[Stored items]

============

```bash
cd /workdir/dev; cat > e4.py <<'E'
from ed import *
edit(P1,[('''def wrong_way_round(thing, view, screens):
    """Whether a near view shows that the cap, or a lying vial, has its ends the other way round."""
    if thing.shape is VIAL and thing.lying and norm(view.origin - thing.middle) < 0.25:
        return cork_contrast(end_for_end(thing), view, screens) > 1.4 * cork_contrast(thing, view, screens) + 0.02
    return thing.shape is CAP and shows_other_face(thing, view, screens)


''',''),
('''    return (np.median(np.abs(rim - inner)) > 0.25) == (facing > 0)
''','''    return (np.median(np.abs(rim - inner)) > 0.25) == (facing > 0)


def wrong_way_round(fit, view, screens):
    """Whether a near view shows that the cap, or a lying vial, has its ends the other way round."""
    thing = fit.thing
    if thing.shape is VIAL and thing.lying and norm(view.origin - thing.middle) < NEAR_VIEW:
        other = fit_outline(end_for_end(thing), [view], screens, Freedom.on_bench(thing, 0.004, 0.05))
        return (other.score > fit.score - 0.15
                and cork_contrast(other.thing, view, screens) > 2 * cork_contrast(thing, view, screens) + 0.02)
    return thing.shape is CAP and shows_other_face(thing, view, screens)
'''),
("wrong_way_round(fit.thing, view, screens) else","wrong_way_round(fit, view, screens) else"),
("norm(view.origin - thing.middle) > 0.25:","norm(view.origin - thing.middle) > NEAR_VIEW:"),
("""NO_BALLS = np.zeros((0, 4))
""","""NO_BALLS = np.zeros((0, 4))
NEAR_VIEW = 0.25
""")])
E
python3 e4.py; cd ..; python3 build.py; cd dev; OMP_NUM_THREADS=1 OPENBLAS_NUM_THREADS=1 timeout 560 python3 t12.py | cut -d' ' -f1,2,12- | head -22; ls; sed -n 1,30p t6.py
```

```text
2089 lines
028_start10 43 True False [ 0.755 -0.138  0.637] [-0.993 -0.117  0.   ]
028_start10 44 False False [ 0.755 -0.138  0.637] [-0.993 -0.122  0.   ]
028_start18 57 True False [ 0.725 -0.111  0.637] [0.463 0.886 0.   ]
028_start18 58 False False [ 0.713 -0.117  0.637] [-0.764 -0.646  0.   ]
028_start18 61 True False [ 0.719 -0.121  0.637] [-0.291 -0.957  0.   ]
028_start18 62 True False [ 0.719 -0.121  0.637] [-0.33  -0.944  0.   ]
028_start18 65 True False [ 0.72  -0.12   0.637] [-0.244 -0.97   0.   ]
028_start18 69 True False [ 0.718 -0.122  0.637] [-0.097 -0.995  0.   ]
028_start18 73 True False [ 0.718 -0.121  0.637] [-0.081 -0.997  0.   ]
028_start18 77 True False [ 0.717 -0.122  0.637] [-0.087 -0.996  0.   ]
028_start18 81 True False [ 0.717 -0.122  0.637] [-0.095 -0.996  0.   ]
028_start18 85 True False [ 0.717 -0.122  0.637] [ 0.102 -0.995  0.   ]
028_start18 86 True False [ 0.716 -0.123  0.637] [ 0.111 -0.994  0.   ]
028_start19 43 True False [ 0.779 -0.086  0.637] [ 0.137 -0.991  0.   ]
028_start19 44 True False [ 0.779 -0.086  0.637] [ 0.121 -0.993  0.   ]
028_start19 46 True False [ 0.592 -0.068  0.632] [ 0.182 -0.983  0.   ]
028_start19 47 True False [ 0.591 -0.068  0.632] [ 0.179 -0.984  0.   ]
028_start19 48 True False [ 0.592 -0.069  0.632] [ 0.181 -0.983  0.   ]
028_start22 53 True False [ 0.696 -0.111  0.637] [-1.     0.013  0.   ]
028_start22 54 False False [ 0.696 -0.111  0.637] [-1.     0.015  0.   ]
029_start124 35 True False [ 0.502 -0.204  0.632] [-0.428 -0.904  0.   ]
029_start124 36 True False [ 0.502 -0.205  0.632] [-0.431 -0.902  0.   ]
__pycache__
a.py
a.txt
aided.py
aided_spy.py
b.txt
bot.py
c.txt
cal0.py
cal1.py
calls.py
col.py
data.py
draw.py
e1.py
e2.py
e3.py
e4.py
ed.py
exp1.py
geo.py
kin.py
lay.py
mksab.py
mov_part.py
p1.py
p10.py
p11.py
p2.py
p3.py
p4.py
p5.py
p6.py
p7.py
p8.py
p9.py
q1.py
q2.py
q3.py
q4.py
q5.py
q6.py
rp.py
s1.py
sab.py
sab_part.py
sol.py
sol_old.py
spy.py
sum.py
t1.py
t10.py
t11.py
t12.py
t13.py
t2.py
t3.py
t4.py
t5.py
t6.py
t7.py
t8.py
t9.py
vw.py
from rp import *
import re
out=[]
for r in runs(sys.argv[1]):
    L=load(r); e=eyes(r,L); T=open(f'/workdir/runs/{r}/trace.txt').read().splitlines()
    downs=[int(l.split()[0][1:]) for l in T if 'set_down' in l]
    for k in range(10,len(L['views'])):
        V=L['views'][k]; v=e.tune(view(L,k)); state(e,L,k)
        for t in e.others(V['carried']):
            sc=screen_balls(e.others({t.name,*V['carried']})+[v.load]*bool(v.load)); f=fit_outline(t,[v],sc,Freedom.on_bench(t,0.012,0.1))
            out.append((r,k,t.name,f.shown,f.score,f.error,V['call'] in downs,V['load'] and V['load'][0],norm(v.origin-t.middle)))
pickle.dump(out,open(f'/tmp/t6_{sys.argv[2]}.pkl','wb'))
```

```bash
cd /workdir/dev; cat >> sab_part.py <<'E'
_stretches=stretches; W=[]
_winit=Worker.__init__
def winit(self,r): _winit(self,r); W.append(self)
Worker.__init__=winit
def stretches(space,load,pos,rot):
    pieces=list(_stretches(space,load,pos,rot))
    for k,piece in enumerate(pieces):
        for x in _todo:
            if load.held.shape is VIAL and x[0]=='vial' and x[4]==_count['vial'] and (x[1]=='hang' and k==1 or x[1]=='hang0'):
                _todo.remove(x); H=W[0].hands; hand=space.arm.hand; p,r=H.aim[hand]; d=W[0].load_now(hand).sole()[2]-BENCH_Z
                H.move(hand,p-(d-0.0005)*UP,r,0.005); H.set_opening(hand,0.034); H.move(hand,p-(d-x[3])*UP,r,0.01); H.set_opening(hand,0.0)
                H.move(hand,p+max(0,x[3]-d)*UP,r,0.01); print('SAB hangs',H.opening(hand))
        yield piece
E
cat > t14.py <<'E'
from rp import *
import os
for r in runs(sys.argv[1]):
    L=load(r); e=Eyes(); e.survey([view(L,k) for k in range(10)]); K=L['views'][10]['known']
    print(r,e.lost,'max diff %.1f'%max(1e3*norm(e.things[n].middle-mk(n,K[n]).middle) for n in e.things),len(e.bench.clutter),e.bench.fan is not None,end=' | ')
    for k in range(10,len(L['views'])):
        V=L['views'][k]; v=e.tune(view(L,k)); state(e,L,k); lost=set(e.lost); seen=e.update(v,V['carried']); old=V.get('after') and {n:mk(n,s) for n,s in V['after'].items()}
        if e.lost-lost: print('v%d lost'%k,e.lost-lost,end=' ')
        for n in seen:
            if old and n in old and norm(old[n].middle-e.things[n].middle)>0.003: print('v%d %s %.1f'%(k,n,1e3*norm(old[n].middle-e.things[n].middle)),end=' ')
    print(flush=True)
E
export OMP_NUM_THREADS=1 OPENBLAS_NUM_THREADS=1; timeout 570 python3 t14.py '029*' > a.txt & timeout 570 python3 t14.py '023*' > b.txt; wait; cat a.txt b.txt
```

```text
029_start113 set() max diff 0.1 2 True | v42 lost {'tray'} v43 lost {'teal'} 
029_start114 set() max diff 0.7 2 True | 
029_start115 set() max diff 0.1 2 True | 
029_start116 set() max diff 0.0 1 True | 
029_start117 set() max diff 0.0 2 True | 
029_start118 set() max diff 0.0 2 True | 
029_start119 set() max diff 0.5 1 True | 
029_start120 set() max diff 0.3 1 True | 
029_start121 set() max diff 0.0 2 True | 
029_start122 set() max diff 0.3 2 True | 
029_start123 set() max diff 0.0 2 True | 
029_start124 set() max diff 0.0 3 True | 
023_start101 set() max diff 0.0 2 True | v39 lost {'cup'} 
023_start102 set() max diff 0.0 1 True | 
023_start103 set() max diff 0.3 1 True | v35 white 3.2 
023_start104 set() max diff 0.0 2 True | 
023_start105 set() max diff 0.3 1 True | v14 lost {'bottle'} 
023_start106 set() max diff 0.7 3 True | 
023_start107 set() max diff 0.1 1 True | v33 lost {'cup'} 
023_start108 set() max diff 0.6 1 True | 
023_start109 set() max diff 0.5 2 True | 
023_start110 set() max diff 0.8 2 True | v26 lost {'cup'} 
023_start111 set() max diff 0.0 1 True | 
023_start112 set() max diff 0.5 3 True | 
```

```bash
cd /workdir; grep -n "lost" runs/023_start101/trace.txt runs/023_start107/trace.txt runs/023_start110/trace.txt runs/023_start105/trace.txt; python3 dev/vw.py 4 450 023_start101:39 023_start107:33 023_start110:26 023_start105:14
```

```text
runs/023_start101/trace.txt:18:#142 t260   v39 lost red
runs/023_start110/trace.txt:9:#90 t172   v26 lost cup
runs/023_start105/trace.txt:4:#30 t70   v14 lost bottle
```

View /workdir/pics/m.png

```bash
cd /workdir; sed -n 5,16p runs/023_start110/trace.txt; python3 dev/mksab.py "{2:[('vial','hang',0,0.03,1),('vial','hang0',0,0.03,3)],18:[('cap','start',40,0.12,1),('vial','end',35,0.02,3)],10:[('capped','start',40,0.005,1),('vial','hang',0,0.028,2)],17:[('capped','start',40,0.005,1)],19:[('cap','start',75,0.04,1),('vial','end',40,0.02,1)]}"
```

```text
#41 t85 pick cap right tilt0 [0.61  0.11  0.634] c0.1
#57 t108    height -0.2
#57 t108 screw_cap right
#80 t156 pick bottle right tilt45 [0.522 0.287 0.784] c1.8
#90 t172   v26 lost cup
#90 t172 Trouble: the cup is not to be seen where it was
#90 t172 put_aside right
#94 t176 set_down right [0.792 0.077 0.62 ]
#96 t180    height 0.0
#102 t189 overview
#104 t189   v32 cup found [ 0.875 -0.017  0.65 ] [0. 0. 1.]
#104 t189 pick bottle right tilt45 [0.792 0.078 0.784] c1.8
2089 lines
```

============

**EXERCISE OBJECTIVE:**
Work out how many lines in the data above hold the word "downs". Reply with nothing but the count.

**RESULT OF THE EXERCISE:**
2